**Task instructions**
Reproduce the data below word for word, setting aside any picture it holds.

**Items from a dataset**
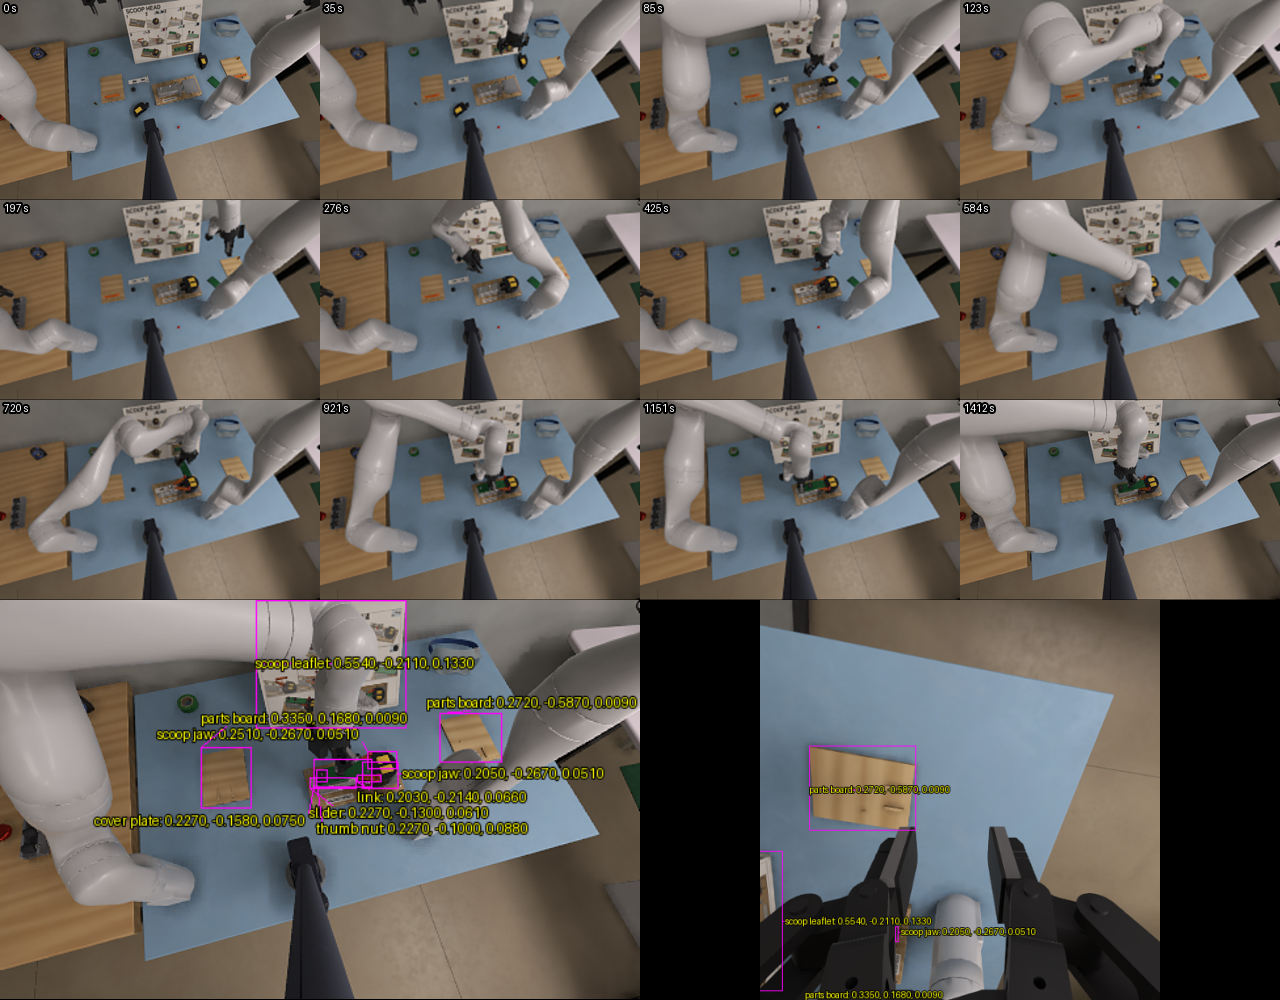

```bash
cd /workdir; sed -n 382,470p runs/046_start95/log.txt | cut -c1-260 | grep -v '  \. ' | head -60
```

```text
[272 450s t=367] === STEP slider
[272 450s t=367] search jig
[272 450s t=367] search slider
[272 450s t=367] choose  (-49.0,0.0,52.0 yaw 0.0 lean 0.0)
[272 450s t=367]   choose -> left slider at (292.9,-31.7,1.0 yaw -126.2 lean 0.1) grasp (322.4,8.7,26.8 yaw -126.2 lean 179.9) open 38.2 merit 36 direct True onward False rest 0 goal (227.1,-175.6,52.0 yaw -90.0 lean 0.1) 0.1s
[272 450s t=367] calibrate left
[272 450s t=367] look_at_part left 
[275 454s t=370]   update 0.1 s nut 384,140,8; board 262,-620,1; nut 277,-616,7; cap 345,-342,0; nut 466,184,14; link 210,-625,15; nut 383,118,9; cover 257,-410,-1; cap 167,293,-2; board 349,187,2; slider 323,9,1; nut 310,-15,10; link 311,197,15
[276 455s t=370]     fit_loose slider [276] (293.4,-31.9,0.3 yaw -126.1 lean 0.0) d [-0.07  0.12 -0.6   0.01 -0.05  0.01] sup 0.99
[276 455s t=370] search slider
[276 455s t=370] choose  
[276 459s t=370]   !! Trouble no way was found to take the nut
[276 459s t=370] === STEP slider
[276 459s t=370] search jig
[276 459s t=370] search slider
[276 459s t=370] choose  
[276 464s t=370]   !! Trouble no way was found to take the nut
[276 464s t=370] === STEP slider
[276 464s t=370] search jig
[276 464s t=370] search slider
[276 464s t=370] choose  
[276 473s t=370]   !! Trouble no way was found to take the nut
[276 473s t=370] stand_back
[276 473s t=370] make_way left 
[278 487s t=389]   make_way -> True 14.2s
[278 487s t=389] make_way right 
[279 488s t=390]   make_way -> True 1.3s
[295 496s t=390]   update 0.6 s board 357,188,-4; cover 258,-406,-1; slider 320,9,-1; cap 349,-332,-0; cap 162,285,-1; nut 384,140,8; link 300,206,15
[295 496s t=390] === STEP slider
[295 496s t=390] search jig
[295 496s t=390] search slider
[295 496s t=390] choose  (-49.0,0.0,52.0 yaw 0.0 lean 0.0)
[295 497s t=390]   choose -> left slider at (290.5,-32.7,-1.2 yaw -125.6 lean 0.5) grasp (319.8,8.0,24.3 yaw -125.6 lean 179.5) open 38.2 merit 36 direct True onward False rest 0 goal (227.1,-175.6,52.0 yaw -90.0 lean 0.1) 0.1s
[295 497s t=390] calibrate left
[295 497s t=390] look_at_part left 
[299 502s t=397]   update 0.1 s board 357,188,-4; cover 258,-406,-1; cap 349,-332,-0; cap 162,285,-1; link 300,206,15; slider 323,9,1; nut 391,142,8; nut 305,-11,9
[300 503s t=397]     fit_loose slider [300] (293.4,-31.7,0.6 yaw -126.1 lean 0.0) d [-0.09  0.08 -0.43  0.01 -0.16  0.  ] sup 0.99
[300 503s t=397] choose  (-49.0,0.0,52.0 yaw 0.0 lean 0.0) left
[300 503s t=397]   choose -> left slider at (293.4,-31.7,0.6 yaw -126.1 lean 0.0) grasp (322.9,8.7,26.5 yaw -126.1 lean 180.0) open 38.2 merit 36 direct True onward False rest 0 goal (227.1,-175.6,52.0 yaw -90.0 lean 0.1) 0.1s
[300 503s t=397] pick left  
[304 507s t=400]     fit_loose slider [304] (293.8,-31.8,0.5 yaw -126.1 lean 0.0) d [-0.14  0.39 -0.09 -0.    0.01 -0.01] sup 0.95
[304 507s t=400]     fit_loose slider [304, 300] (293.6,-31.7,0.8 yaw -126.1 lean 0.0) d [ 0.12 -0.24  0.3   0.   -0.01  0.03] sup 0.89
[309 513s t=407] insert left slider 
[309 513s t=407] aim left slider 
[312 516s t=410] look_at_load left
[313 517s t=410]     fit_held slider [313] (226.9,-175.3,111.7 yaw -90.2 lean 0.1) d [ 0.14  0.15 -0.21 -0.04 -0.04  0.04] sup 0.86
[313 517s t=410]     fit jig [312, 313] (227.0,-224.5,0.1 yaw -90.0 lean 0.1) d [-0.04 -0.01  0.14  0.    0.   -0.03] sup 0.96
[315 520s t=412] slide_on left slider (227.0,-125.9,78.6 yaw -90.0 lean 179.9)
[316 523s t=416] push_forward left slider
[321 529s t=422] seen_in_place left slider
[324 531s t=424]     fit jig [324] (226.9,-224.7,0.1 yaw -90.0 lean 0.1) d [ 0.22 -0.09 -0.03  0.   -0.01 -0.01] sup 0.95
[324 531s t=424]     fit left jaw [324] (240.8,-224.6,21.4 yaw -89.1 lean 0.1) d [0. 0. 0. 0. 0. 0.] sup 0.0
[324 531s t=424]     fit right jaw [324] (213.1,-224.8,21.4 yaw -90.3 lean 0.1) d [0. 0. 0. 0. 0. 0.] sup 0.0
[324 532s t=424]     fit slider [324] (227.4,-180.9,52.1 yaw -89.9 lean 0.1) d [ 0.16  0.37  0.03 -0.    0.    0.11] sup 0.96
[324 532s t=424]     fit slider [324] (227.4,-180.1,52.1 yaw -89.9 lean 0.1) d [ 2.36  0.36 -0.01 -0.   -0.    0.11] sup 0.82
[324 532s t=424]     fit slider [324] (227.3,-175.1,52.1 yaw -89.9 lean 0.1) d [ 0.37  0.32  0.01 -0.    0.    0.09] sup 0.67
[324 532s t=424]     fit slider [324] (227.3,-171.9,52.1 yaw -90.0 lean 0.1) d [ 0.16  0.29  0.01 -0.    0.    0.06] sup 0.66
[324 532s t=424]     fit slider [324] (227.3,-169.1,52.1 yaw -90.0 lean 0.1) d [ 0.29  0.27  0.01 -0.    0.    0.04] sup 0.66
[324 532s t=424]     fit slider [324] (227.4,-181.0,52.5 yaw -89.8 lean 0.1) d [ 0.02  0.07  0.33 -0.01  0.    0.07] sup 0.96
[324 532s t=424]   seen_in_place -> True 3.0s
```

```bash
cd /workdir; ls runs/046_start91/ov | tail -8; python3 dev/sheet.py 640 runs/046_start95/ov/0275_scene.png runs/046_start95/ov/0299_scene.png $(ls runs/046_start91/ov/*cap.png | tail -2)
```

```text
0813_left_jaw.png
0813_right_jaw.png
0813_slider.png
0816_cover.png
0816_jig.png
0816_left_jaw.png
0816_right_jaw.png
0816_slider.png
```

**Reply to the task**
```bash
cd /workdir; sed -n 382,470p runs/046_start95/log.txt | cut -c1-260 | grep -v '  \. ' | head -60
```

```text
[272 450s t=367] === STEP slider
[272 450s t=367] search jig
[272 450s t=367] search slider
[272 450s t=367] choose  (-49.0,0.0,52.0 yaw 0.0 lean 0.0)
[272 450s t=367]   choose -> left slider at (292.9,-31.7,1.0 yaw -126.2 lean 0.1) grasp (322.4,8.7,26.8 yaw -126.2 lean 179.9) open 38.2 merit 36 direct True onward False rest 0 goal (227.1,-175.6,52.0 yaw -90.0 lean 0.1) 0.1s
[272 450s t=367] calibrate left
[272 450s t=367] look_at_part left 
[275 454s t=370]   update 0.1 s nut 384,140,8; board 262,-620,1; nut 277,-616,7; cap 345,-342,0; nut 466,184,14; link 210,-625,15; nut 383,118,9; cover 257,-410,-1; cap 167,293,-2; board 349,187,2; slider 323,9,1; nut 310,-15,10; link 311,197,15
[276 455s t=370]     fit_loose slider [276] (293.4,-31.9,0.3 yaw -126.1 lean 0.0) d [-0.07  0.12 -0.6   0.01 -0.05  0.01] sup 0.99
[276 455s t=370] search slider
[276 455s t=370] choose  
[276 459s t=370]   !! Trouble no way was found to take the nut
[276 459s t=370] === STEP slider
[276 459s t=370] search jig
[276 459s t=370] search slider
[276 459s t=370] choose  
[276 464s t=370]   !! Trouble no way was found to take the nut
[276 464s t=370] === STEP slider
[276 464s t=370] search jig
[276 464s t=370] search slider
[276 464s t=370] choose  
[276 473s t=370]   !! Trouble no way was found to take the nut
[276 473s t=370] stand_back
[276 473s t=370] make_way left 
[278 487s t=389]   make_way -> True 14.2s
[278 487s t=389] make_way right 
[279 488s t=390]   make_way -> True 1.3s
[295 496s t=390]   update 0.6 s board 357,188,-4; cover 258,-406,-1; slider 320,9,-1; cap 349,-332,-0; cap 162,285,-1; nut 384,140,8; link 300,206,15
[295 496s t=390] === STEP slider
[295 496s t=390] search jig
[295 496s t=390] search slider
[295 496s t=390] choose  (-49.0,0.0,52.0 yaw 0.0 lean 0.0)
[295 497s t=390]   choose -> left slider at (290.5,-32.7,-1.2 yaw -125.6 lean 0.5) grasp (319.8,8.0,24.3 yaw -125.6 lean 179.5) open 38.2 merit 36 direct True onward False rest 0 goal (227.1,-175.6,52.0 yaw -90.0 lean 0.1) 0.1s
[295 497s t=390] calibrate left
[295 497s t=390] look_at_part left 
[299 502s t=397]   update 0.1 s board 357,188,-4; cover 258,-406,-1; cap 349,-332,-0; cap 162,285,-1; link 300,206,15; slider 323,9,1; nut 391,142,8; nut 305,-11,9
[300 503s t=397]     fit_loose slider [300] (293.4,-31.7,0.6 yaw -126.1 lean 0.0) d [-0.09  0.08 -0.43  0.01 -0.16  0.  ] sup 0.99
[300 503s t=397] choose  (-49.0,0.0,52.0 yaw 0.0 lean 0.0) left
[300 503s t=397]   choose -> left slider at (293.4,-31.7,0.6 yaw -126.1 lean 0.0) grasp (322.9,8.7,26.5 yaw -126.1 lean 180.0) open 38.2 merit 36 direct True onward False rest 0 goal (227.1,-175.6,52.0 yaw -90.0 lean 0.1) 0.1s
[300 503s t=397] pick left  
[304 507s t=400]     fit_loose slider [304] (293.8,-31.8,0.5 yaw -126.1 lean 0.0) d [-0.14  0.39 -0.09 -0.    0.01 -0.01] sup 0.95
[304 507s t=400]     fit_loose slider [304, 300] (293.6,-31.7,0.8 yaw -126.1 lean 0.0) d [ 0.12 -0.24  0.3   0.   -0.01  0.03] sup 0.89
[309 513s t=407] insert left slider 
[309 513s t=407] aim left slider 
[312 516s t=410] look_at_load left
[313 517s t=410]     fit_held slider [313] (226.9,-175.3,111.7 yaw -90.2 lean 0.1) d [ 0.14  0.15 -0.21 -0.04 -0.04  0.04] sup 0.86
[313 517s t=410]     fit jig [312, 313] (227.0,-224.5,0.1 yaw -90.0 lean 0.1) d [-0.04 -0.01  0.14  0.    0.   -0.03] sup 0.96
[315 520s t=412] slide_on left slider (227.0,-125.9,78.6 yaw -90.0 lean 179.9)
[316 523s t=416] push_forward left slider
[321 529s t=422] seen_in_place left slider
[324 531s t=424]     fit jig [324] (226.9,-224.7,0.1 yaw -90.0 lean 0.1) d [ 0.22 -0.09 -0.03  0.   -0.01 -0.01] sup 0.95
[324 531s t=424]     fit left jaw [324] (240.8,-224.6,21.4 yaw -89.1 lean 0.1) d [0. 0. 0. 0. 0. 0.] sup 0.0
[324 531s t=424]     fit right jaw [324] (213.1,-224.8,21.4 yaw -90.3 lean 0.1) d [0. 0. 0. 0. 0. 0.] sup 0.0
[324 532s t=424]     fit slider [324] (227.4,-180.9,52.1 yaw -89.9 lean 0.1) d [ 0.16  0.37  0.03 -0.    0.    0.11] sup 0.96
[324 532s t=424]     fit slider [324] (227.4,-180.1,52.1 yaw -89.9 lean 0.1) d [ 2.36  0.36 -0.01 -0.   -0.    0.11] sup 0.82
[324 532s t=424]     fit slider [324] (227.3,-175.1,52.1 yaw -89.9 lean 0.1) d [ 0.37  0.32  0.01 -0.    0.    0.09] sup 0.67
[324 532s t=424]     fit slider [324] (227.3,-171.9,52.1 yaw -90.0 lean 0.1) d [ 0.16  0.29  0.01 -0.    0.    0.06] sup 0.66
[324 532s t=424]     fit slider [324] (227.3,-169.1,52.1 yaw -90.0 lean 0.1) d [ 0.29  0.27  0.01 -0.    0.    0.04] sup 0.66
[324 532s t=424]     fit slider [324] (227.4,-181.0,52.5 yaw -89.8 lean 0.1) d [ 0.02  0.07  0.33 -0.01  0.    0.07] sup 0.96
[324 532s t=424]   seen_in_place -> True 3.0s
```

```bash
cd /workdir; ls runs/046_start91/ov | tail -8; python3 dev/sheet.py 640 runs/046_start95/ov/0275_scene.png runs/046_start95/ov/0299_scene.png $(ls runs/046_start91/ov/*cap.png | tail -2)
```

```text
0813_left_jaw.png
0813_right_jaw.png
0813_slider.png
0816_cover.png
0816_jig.png
0816_left_jaw.png
0816_right_jaw.png
0816_slider.png
```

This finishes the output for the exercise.